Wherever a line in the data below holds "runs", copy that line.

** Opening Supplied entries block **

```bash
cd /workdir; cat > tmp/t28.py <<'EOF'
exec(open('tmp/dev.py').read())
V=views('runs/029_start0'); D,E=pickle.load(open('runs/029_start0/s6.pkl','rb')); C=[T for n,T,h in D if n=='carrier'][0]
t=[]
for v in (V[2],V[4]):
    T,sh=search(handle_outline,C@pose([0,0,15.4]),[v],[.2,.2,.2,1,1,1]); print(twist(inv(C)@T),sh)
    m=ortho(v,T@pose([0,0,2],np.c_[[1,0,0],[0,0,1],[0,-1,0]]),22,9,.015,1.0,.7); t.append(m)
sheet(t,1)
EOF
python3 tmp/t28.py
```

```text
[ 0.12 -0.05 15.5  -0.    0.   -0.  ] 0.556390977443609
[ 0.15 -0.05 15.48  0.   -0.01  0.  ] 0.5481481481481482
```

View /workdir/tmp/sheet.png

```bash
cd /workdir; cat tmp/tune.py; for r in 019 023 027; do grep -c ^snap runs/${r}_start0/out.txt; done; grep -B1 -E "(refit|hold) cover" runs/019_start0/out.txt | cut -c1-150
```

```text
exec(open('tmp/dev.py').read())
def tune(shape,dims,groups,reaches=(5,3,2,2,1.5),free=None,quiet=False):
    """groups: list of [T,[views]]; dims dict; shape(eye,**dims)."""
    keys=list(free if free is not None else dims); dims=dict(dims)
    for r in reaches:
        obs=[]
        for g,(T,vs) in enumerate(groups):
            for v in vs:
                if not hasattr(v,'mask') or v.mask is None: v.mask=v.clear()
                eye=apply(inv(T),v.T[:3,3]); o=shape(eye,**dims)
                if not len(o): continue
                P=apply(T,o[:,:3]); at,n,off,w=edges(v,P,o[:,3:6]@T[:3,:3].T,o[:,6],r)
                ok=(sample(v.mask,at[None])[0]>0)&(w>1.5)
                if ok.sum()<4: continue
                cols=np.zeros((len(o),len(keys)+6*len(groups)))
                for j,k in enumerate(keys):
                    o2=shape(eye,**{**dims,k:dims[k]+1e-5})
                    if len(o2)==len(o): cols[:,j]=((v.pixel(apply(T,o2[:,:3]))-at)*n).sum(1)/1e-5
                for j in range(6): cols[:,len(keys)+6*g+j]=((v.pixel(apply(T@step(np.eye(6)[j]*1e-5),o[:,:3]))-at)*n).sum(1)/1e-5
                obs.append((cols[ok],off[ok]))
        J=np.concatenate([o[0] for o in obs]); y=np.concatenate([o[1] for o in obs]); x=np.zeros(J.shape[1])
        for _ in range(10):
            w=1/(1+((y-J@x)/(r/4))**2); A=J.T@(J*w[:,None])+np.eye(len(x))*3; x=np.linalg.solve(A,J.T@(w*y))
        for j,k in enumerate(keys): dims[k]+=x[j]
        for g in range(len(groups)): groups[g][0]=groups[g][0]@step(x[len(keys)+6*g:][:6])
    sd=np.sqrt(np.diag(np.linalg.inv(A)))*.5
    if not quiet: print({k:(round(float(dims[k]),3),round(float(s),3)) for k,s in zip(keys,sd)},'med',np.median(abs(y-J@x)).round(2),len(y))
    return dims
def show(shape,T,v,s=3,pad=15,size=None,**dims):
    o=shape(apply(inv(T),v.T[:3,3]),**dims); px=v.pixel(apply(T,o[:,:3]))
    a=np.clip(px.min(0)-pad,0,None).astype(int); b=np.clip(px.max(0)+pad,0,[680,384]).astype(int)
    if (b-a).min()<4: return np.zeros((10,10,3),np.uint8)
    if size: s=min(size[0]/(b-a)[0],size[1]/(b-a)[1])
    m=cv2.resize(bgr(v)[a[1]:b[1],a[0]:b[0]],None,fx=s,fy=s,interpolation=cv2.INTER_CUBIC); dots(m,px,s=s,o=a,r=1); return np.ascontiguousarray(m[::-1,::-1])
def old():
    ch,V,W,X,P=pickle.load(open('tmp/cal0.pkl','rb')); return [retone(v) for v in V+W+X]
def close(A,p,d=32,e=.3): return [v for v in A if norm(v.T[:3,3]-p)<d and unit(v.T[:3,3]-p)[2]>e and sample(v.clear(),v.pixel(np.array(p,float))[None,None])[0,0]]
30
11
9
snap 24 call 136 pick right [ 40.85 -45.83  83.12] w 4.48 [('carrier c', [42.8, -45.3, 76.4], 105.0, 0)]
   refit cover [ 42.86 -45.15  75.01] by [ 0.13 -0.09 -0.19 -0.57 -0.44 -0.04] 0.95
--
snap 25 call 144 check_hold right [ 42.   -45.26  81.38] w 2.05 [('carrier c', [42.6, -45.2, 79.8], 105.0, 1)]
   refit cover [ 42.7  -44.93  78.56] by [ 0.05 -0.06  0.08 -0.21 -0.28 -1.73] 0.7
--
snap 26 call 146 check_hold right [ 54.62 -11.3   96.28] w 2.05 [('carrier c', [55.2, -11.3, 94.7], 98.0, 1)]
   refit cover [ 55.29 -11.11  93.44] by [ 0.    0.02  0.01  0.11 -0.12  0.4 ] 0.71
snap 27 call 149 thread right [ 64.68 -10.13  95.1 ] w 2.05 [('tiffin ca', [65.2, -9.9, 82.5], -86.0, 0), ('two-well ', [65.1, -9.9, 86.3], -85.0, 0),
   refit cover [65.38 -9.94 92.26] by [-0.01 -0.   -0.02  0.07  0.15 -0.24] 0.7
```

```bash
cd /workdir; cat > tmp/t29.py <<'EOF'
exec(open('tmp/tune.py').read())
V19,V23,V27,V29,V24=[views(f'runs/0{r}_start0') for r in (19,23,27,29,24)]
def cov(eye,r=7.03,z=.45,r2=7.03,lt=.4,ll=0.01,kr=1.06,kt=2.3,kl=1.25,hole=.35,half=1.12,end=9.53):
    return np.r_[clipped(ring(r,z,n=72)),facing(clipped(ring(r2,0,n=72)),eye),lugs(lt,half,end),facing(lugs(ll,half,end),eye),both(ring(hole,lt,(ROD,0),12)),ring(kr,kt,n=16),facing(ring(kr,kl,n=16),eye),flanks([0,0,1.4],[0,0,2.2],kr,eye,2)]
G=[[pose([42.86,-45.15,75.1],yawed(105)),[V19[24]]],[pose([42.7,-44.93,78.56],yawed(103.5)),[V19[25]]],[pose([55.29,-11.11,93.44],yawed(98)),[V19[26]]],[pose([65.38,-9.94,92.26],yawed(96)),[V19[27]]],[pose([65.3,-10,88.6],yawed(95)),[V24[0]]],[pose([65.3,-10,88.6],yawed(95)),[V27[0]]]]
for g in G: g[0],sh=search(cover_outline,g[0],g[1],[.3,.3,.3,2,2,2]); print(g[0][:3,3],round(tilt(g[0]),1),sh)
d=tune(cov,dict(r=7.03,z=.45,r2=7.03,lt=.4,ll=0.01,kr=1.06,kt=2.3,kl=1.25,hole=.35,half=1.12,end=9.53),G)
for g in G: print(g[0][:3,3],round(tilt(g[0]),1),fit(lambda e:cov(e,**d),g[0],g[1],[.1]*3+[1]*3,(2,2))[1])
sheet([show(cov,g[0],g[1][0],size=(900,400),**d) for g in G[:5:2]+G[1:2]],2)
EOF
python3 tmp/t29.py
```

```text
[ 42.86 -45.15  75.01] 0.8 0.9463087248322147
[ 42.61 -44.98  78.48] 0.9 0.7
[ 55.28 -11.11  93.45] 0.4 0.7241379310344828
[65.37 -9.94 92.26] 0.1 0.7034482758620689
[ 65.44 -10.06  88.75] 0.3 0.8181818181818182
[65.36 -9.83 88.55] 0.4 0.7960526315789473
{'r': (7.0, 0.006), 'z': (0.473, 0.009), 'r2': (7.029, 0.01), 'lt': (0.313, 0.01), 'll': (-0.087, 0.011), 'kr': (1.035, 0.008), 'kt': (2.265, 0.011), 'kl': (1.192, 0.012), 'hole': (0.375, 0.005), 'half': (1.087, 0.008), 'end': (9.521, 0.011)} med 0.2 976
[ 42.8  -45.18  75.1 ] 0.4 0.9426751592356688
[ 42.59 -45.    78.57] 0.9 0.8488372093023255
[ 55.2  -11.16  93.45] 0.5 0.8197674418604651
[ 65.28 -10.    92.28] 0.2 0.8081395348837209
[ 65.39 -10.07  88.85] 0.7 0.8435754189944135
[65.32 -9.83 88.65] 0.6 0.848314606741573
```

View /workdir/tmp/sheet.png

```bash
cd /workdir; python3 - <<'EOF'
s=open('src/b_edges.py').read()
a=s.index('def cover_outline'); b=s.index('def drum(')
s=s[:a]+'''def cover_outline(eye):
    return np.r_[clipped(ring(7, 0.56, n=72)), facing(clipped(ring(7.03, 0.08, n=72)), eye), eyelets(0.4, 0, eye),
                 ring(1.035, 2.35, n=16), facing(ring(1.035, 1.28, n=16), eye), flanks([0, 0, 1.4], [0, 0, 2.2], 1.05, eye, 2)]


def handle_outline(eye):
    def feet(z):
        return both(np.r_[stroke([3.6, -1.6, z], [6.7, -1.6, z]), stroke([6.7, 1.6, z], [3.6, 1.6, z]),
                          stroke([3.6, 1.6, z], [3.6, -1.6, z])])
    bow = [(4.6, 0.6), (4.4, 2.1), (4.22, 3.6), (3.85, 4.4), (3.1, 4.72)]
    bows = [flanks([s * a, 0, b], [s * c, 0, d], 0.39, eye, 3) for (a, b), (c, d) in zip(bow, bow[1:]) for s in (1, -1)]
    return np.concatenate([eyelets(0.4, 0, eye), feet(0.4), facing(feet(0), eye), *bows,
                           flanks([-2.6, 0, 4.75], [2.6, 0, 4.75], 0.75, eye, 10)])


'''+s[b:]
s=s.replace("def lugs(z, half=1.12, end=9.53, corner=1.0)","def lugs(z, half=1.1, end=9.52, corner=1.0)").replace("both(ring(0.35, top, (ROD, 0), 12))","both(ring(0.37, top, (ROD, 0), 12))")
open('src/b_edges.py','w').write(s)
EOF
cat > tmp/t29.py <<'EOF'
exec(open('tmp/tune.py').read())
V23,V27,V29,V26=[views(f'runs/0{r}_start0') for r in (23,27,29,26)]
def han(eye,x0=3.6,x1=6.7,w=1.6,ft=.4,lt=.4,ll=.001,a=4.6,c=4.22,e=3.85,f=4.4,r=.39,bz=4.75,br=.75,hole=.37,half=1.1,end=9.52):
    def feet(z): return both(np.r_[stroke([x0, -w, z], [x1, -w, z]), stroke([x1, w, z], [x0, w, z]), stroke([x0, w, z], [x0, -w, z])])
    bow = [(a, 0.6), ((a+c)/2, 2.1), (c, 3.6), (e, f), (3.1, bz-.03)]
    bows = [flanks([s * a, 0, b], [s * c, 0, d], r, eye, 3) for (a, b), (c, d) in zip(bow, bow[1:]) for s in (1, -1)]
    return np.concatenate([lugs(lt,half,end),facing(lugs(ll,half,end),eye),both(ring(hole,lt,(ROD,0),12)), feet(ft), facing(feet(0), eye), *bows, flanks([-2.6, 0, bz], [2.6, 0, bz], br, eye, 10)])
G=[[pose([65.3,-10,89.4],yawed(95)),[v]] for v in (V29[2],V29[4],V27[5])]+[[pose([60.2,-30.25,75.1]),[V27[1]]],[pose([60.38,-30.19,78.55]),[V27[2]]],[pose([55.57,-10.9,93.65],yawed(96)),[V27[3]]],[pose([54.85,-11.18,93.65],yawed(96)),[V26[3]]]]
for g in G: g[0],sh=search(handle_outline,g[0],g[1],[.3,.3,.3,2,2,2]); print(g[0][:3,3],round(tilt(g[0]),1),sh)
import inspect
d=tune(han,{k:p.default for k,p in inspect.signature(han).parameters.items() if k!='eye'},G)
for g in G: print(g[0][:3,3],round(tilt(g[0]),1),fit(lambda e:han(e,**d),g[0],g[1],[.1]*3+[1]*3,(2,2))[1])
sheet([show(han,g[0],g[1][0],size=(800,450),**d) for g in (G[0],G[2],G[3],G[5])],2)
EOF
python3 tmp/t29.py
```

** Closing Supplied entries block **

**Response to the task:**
V=views('runs/029_start0'); D,E=pickle.load(open('runs/029_start0/s6.pkl','rb')); C=[T for n,T,h in D if n=='carrier'][0]
cd /workdir; cat tmp/tune.py; for r in 019 023 027; do grep -c ^snap runs/${r}_start0/out.txt; done; grep -B1 -E "(refit|hold) cover" runs/019_start0/out.txt | cut -c1-150
V19,V23,V27,V29,V24=[views(f'runs/0{r}_start0') for r in (19,23,27,29,24)]
V23,V27,V29,V26=[views(f'runs/0{r}_start0') for r in (23,27,29,26)]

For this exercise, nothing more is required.